Il s'y était glissé non sans difficulté et sans aucun autre appui que le vide. Il avait descendu à l'aide d'un mini-treuil plus de dix mètre dans l'obscurité. Il y découvrit tout au fond une grotte immergée. A la lumière faiblissante de sa lampe, il se dégagea de son attirail et s'enfonça dans l'eau, troublant ce qui s'était figé depuis des millénaires. L'eau gelée lui arrivait jusqu'à la taille.

La lumière qu'il introduisait en ces lieux dansait et faisait scintiller les cristaux qui grêlaient les roches. Avec comme musique inquiétante, l'écho de sa propre respiration, il avançait vers l'inconnu. La cavité se rétrécissait, quelques stalagmites faussement amicaux dépassaient de la surface de l'eau et le saluaient à son passage.

Il continua à avancer. Malgré tout. Il sentit le froid et l'humidité le paralyser doucement. Une heure, un jour, il ne savait plus combien de temps il s'enfonçait dans cette cavité sans fin.

Et puis, baignant dans l'eau, au fond d'une coursive creusée par le petit doigt d'un géant, il découvrit un rideau en tafta, comme ceux qu'on voit au théâtre. "L'entrée des artistes" se dit-il. Il tira le rideau et tomba sur une fenêtre.

Elle donnait sur des montagnes noires luttant à armes égales contre un vaste ciel chargé en nuages menaçants. Le tonnerre grondait. Soudain, la foudre, assourdissante, aveuglante, brisa en mille éclats le sommet d'un des pitons rocheux. Il tourna la poignée de la fenêtre. Le vent d'une violence folle s'engouffra dans la cavité, l'eau stagnante tomba en cascade vers l'extérieur et l'emporta.

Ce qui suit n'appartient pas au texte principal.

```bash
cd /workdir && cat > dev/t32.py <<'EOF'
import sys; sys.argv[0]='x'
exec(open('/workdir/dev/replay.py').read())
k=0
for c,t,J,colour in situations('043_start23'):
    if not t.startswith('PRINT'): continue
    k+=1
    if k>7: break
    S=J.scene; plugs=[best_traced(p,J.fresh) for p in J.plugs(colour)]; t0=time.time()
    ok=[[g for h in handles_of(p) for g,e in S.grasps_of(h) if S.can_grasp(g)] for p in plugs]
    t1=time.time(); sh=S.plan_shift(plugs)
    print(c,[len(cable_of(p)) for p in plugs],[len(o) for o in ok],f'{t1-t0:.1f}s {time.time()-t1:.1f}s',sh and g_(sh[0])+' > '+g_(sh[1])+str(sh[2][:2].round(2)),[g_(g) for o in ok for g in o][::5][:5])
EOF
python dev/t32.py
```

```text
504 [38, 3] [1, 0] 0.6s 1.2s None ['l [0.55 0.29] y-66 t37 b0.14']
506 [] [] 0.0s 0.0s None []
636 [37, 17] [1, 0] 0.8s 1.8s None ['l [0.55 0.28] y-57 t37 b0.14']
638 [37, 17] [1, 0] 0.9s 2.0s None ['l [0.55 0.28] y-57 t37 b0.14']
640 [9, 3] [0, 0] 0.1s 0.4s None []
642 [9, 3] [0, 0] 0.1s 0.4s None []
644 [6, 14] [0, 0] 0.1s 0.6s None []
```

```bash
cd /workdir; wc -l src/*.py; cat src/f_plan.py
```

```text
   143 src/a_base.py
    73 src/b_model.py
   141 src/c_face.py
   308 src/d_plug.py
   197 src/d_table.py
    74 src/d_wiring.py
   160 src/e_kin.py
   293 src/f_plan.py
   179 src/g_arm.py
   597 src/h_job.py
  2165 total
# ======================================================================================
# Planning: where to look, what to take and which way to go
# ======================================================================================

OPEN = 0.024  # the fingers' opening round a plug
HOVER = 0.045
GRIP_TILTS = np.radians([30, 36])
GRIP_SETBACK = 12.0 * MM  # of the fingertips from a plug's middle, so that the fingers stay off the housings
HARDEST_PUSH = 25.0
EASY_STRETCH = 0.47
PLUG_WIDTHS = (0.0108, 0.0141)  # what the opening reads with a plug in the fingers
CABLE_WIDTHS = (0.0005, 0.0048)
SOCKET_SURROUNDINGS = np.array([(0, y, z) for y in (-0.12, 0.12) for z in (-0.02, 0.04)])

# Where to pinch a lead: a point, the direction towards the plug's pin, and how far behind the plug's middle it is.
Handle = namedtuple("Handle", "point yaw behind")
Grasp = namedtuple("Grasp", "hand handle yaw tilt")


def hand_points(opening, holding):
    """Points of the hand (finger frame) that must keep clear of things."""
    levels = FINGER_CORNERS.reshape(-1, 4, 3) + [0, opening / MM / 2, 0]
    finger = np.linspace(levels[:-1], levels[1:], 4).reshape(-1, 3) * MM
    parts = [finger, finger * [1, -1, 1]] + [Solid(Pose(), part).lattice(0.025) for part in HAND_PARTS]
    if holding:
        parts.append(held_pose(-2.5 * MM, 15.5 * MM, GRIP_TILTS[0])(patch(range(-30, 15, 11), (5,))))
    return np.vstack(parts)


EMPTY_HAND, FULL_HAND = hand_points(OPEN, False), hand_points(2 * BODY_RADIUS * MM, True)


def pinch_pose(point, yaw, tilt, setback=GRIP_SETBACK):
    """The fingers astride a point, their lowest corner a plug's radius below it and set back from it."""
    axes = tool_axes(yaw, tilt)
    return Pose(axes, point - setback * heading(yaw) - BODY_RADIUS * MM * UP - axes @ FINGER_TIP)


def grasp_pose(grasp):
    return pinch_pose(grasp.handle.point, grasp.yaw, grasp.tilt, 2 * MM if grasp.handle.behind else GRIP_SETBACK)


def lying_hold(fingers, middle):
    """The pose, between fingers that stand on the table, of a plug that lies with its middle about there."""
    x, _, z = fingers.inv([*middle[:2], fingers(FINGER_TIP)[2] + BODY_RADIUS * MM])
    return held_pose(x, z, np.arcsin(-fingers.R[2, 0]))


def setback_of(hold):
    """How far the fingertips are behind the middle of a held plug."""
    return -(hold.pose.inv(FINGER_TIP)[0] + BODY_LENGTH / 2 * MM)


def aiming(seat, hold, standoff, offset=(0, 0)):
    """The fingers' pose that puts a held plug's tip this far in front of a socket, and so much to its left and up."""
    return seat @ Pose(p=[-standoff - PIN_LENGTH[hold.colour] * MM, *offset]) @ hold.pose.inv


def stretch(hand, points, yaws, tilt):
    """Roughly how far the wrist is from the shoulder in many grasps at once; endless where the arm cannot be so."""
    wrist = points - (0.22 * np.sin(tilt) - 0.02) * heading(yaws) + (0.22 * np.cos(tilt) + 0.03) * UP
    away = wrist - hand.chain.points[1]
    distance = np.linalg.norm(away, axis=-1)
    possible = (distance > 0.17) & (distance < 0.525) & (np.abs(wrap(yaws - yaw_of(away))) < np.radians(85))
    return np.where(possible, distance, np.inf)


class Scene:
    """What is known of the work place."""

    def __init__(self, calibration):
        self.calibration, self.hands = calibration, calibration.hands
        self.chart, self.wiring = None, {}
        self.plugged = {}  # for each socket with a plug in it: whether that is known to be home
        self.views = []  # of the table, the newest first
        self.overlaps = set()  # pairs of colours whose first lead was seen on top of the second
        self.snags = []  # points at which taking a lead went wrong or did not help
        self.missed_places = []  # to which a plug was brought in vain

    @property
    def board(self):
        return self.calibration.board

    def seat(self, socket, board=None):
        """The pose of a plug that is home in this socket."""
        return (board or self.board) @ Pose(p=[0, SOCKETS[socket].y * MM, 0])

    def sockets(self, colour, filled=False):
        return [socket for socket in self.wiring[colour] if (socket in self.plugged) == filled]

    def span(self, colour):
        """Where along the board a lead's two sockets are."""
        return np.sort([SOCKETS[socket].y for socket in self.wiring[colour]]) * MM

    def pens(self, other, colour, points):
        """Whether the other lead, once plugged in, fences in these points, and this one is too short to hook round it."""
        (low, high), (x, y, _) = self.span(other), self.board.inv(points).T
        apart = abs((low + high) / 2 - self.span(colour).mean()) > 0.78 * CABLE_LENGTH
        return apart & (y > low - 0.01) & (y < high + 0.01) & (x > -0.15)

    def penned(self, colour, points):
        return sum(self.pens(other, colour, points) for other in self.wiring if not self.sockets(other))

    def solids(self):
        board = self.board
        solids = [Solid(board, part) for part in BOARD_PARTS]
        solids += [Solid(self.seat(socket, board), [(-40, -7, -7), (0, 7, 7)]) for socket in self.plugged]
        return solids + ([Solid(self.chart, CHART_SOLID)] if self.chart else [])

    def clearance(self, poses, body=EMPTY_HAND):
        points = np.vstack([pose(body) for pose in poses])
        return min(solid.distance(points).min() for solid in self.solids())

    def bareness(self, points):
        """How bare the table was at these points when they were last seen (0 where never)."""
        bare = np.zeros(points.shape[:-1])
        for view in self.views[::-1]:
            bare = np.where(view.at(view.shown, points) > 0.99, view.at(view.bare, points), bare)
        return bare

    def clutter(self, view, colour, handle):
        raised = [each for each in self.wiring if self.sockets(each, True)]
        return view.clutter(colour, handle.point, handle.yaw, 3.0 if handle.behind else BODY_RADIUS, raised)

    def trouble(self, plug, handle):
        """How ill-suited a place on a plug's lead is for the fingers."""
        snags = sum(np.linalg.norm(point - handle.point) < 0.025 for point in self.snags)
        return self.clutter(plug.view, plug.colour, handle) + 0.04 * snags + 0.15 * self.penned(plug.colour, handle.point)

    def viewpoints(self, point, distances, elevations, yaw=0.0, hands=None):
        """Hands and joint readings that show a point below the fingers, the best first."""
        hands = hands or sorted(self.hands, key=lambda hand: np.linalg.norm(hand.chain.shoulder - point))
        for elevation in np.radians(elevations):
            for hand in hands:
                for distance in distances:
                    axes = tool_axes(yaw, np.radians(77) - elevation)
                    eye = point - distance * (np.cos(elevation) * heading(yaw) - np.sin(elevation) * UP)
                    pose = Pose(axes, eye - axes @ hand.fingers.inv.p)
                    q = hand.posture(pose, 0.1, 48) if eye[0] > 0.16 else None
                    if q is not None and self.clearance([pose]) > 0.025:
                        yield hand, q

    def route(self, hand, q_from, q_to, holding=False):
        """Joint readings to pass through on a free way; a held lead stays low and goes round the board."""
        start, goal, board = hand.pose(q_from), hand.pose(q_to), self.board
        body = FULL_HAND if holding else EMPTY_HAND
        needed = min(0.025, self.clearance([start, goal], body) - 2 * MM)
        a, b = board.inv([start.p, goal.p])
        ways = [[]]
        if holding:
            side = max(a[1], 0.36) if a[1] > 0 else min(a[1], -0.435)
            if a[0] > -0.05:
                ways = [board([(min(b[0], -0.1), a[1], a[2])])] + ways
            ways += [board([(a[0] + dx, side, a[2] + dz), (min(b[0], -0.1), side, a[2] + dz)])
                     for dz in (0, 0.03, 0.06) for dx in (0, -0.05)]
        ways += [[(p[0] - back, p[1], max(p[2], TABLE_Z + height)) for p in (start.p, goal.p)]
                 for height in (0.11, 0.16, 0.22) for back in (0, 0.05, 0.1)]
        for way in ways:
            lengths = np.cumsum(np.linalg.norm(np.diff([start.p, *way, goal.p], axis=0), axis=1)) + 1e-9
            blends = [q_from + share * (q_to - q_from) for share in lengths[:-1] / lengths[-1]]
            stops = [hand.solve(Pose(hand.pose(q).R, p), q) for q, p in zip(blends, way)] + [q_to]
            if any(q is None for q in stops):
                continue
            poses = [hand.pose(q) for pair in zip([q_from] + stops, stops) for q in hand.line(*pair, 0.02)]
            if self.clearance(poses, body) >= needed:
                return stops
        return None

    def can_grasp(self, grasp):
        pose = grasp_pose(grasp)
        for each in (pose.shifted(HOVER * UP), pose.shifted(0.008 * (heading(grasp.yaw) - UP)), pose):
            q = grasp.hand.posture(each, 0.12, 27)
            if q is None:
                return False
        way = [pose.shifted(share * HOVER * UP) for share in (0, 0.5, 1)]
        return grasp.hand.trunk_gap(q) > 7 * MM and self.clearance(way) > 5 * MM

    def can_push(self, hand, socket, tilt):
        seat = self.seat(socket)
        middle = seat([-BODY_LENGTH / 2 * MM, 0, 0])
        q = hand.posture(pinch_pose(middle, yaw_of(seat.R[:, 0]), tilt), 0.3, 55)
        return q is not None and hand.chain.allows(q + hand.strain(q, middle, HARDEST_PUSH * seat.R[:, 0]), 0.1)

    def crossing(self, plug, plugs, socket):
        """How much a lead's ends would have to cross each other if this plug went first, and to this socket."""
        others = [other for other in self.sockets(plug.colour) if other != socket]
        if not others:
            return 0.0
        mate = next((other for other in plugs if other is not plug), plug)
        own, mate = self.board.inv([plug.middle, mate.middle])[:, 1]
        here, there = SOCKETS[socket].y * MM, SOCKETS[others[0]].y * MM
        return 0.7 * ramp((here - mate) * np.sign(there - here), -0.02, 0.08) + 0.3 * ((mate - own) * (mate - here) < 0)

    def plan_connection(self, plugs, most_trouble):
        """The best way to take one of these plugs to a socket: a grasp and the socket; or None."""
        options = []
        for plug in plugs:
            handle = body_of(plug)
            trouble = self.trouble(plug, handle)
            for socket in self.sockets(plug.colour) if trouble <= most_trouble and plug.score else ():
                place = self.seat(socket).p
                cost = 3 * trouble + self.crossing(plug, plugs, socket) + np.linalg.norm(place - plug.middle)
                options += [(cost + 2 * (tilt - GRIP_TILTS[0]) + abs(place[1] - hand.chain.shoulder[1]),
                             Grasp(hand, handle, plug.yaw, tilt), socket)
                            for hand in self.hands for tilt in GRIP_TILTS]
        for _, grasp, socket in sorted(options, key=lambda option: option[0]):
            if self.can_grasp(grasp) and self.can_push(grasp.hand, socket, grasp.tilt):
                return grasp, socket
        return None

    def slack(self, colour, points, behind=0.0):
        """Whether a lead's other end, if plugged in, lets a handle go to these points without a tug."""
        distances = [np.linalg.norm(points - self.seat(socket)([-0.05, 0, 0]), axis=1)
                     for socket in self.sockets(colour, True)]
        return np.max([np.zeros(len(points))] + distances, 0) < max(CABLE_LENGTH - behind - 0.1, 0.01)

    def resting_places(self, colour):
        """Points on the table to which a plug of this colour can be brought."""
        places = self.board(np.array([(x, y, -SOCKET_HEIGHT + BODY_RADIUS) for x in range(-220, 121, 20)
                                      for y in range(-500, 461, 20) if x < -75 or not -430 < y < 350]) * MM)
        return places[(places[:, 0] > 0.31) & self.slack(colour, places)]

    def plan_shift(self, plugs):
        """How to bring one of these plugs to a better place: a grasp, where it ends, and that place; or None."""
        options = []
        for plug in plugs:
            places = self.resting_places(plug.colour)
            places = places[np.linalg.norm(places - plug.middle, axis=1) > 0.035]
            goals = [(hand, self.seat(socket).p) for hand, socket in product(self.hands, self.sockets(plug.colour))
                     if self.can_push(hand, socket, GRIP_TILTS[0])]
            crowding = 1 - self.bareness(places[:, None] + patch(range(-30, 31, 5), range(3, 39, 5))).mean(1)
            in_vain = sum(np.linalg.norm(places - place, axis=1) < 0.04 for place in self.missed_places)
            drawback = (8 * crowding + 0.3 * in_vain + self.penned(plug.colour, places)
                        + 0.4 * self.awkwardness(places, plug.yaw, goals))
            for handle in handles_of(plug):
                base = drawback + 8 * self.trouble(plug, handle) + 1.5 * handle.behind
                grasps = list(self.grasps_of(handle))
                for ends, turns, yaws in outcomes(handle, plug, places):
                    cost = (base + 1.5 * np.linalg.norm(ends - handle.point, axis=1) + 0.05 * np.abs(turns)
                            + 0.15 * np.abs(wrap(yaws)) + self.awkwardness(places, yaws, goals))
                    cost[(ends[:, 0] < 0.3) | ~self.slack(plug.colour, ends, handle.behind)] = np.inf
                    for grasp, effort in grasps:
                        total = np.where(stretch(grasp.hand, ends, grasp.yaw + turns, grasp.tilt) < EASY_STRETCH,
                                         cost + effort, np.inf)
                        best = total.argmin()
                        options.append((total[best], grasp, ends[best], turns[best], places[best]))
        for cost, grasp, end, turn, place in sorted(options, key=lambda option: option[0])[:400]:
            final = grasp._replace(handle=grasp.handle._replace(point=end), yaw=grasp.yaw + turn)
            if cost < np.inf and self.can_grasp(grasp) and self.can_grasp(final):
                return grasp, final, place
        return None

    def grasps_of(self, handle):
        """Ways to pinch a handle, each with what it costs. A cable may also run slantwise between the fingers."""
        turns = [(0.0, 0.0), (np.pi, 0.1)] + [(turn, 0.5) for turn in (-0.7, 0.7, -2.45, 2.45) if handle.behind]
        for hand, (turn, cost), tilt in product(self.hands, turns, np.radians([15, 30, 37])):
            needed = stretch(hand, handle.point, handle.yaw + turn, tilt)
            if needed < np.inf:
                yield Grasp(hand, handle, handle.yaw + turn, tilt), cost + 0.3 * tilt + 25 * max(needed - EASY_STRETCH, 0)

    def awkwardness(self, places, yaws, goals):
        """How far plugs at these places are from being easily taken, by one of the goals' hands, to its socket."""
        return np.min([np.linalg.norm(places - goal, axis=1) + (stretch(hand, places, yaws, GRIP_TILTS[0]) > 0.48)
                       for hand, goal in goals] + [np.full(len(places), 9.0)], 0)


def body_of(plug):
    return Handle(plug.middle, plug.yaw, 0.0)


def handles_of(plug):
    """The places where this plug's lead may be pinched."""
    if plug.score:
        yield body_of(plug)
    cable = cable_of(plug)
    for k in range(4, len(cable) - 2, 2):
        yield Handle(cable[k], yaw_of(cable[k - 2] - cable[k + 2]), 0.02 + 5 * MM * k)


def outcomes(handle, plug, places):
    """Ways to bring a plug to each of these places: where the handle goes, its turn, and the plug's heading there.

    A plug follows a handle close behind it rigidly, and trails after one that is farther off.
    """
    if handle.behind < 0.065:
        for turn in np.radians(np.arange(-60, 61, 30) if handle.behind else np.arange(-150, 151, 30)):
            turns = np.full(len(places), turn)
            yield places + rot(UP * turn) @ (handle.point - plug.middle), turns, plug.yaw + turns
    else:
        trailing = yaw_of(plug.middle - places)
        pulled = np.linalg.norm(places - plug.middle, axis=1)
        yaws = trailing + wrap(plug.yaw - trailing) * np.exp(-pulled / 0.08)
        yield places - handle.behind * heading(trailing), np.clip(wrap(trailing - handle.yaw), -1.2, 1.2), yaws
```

Dans sa chute vertigineuse, il croisa des rochers qui lui semblaient être comme en suspension. Il vît aussi ses dernières secondes. En bas, des centaines de mêtres plus bas, une bruine insondable.

Il plongea dans un nuage aussi épais que du coton. Il s'enlisa encore et encore vers d'autres profondeurs : la mousse végétale aux alvéoles d'éponge, le silice sphérique aussi léger que de l'hélium, le graphite en petits copeaux soyeux, le magma tiède, fluide et pulpeux, couleur des agrumes. Il traversa les matières, sans aucune résistance, dans une chute infinie, pour se retrouver littéralement à l'envers du monde. Il ne fut bientôt qu'un infime, qu'un minuscule petit point dans l'espace.